Self-hosted private registry for Terraform and OpenTofu modules and providers, with an HTTP state backend and a web UI.
Three subdomains are derived from REGISTRY_HOST in .env (default: registry.lan):
| Subdomain | Purpose |
|---|---|
registry.lan |
Web UI |
api.registry.lan |
REST API + Terraform/OpenTofu registry protocol |
tf.registry.lan |
Terraform/OpenTofu HTTP state backend |
All three are served over HTTPS on port 443 via nginx.
cp .env.example .envEdit .env and set at minimum:
ENCRYPTION_KEY=<openssl rand -base64 32>
POSTGRES_PASSWORD=<openssl rand -base64 24>
REGISTRY_HOST=registry.lanbash scripts/gen-certs.shThis creates a self-signed CA and a server certificate covering all three subdomains, saved to nginx/certs/. The certs are gitignored — regenerate them on each new clone.
The CA must be trusted on every machine that will access the registry — both the server and any machine running Terraform or OpenTofu. Copy nginx/certs/ca.crt to each machine and run the appropriate command:
Arch / CachyOS
sudo trust anchor --store ca.crt && sudo update-ca-trustDebian / Ubuntu
sudo cp ca.crt /usr/local/share/ca-certificates/private-tf-platform-ca.crt
sudo update-ca-certificatesRHEL / Fedora / CentOS
sudo cp ca.crt /etc/pki/ca-trust/source/anchors/private-tf-platform-ca.crt
sudo update-ca-trust extractmacOS
sudo security add-trusted-cert -d -r trustRoot -k /Library/Keychains/System.keychain ca.crtWindows (run in an elevated PowerShell)
Import-Certificate -FilePath ca.crt -CertStoreLocation Cert:\LocalMachine\Root<server-ip> registry.lan api.registry.lan tf.registry.lan
docker compose up -d --buildOpen https://registry.lan.
For a complete walkthrough — including setting up a private provider, a private module, and remote state — see HOWTO.md.
Terraform and OpenTofu only send Authorization headers over HTTPS. If the registry endpoint is plain HTTP, the CLI silently omits credentials and every request to a private namespace fails with a 401.
Public namespaces (is_public = true) work over HTTP. Private namespaces require HTTPS — that is the only reason TLS is set up here.
Add to ~/.terraformrc (Terraform) or ~/.tofurc (OpenTofu):
host "api.registry.lan" {
services = {
"providers.v1" = "https://api.registry.lan/v1/providers/"
"modules.v1" = "https://api.registry.lan/v1/modules/"
}
}
credentials "api.registry.lan" {
token = "<api-key-from-the-web-ui>"
}Generate an API key in the Web UI under API Keys.
terraform {
required_providers {
myprovider = {
source = "api.registry.lan/my-org/myprovider"
version = "~> 1.0"
}
}
}Store remote Terraform/OpenTofu state without S3 or Consul.
The state backend uses HTTP Basic Auth — the same username and password you use to log into the web UI. Any user (admin or reader) can access the state backend.

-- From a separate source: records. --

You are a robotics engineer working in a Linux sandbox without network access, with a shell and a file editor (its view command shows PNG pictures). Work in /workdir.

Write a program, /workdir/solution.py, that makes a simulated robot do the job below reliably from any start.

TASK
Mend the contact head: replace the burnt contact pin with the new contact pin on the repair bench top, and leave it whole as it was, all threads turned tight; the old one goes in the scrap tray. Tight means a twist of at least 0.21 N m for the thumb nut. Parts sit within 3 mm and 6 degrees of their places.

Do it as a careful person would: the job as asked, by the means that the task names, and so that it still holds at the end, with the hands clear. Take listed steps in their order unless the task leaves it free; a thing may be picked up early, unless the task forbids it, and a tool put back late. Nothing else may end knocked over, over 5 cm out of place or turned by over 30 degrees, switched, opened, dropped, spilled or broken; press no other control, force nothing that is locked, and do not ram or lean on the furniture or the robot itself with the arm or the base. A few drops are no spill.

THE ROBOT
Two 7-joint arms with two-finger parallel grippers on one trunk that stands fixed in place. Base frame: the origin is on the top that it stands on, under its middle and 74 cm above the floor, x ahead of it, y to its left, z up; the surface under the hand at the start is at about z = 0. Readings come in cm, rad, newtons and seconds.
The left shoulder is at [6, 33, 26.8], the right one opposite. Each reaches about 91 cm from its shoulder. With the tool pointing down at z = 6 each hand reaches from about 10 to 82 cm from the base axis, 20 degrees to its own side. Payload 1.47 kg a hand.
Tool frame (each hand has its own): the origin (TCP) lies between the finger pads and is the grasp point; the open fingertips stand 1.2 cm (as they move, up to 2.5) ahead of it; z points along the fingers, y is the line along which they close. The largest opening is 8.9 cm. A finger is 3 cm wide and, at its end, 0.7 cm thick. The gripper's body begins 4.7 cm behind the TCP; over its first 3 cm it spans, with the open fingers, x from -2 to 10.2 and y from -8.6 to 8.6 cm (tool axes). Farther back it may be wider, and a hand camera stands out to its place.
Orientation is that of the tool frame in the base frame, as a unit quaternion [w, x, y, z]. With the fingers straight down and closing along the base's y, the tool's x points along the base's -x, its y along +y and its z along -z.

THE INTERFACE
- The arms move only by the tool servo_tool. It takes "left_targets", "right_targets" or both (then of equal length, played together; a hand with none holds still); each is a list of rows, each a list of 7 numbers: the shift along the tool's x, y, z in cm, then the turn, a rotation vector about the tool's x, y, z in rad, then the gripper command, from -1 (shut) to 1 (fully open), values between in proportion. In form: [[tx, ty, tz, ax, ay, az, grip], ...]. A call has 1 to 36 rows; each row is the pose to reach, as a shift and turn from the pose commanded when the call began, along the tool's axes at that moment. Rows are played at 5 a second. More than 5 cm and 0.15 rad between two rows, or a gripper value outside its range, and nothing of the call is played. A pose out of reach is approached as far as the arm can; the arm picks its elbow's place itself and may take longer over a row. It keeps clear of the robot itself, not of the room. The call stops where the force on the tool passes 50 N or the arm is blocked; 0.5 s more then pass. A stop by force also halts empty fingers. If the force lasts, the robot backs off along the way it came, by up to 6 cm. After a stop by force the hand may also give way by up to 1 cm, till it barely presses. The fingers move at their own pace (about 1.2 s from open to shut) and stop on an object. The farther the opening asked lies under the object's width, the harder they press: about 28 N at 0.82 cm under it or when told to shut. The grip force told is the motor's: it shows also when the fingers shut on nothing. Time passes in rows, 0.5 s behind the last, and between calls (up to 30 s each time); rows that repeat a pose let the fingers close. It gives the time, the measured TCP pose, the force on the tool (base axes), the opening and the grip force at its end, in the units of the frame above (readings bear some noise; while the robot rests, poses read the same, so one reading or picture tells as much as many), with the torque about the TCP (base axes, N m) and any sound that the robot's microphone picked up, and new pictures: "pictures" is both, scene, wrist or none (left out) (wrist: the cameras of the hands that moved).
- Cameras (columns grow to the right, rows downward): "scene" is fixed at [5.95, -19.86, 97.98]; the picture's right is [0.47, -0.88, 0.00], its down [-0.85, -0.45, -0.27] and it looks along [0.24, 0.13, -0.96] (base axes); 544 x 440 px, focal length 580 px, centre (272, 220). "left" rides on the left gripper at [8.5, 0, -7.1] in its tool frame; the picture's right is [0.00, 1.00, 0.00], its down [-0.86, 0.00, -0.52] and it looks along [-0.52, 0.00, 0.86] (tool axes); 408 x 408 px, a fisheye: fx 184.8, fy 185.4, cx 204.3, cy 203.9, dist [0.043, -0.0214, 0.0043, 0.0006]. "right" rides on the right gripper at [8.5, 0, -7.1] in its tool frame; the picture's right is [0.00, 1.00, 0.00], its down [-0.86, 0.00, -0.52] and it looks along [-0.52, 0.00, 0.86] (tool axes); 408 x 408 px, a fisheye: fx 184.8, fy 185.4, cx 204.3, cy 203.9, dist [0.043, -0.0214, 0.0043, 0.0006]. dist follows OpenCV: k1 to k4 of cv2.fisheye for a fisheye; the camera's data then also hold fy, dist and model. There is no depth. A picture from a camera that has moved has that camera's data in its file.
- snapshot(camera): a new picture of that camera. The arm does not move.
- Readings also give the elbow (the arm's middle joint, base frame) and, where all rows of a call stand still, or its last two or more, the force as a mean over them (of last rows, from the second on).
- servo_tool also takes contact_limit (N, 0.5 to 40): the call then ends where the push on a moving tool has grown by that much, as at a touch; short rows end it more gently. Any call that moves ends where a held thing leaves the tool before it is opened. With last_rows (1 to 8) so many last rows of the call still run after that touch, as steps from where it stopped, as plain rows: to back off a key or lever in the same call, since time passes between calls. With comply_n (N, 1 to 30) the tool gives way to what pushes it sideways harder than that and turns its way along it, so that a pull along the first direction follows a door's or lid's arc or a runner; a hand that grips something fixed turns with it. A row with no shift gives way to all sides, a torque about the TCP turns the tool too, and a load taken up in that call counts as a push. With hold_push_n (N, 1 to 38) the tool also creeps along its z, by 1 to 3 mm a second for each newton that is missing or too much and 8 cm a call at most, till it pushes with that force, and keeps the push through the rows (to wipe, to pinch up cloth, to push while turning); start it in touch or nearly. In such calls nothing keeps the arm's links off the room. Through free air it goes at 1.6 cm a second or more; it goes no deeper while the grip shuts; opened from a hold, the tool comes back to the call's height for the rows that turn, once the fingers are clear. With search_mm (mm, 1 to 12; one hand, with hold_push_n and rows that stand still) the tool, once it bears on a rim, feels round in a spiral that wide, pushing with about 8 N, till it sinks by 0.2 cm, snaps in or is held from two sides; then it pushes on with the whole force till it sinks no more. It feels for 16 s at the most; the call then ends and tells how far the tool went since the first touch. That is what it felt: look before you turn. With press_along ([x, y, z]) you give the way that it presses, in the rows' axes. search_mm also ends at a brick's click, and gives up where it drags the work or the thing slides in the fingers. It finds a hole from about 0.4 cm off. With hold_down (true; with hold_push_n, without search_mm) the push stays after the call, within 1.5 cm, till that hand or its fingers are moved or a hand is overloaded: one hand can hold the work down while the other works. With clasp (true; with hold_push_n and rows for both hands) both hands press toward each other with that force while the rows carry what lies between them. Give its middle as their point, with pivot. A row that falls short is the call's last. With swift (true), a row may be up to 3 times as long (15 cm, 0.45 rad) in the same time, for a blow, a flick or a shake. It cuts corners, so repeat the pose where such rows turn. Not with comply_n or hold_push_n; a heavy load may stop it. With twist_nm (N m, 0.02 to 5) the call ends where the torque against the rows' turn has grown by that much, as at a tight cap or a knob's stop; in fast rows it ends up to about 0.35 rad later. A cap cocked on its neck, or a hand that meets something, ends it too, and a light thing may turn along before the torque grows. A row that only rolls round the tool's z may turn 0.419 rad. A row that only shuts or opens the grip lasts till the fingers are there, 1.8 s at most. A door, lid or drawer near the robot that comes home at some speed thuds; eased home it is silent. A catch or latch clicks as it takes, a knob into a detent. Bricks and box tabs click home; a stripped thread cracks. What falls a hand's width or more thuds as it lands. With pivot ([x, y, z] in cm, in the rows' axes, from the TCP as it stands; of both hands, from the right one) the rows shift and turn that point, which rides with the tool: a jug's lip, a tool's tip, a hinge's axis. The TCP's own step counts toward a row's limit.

Never hardcode credentials in
.tffiles. Use environment variables instead — Terraform and OpenTofu readTF_HTTP_USERNAMEandTF_HTTP_PASSWORDautomatically.
export TF_HTTP_USERNAME="myuser"
export TF_HTTP_PASSWORD="mypassword"terraform {
backend "http" {
address = "https://tf.registry.lan/api/tfstate/<deployment-id>"
lock_address = "https://tf.registry.lan/api/tfstate/<deployment-id>"
unlock_address = "https://tf.registry.lan/api/tfstate/<deployment-id>"
lock_method = "LOCK"
unlock_method = "UNLOCK"
}
}Use the same URL for all three fields. OpenTofu/Terraform appends :<workspace> automatically for named workspaces.
State files live in the registry-data Docker volume at /app/data/tfstates/<deployment-id>/. The Web UI's TF State page lets you browse, inspect, and manage them.
# Start
docker compose up -d --build
# Logs
docker compose logs -f backend
# Stop (keeps data)
docker compose down
# Stop and delete all data
docker compose down -v| Variable | Required | Description |
|---|---|---|
ENCRYPTION_KEY |
Yes | AES-256-GCM key for stored credentials. Generate with openssl rand -base64 32. |
POSTGRES_PASSWORD |
Yes | PostgreSQL password. |
REGISTRY_HOST |
No (default registry.lan) |
Base domain for all three subdomains. |
See .env.example for all variables.
Back up the registry-data Docker volume — it holds all provider binaries and Terraform state files.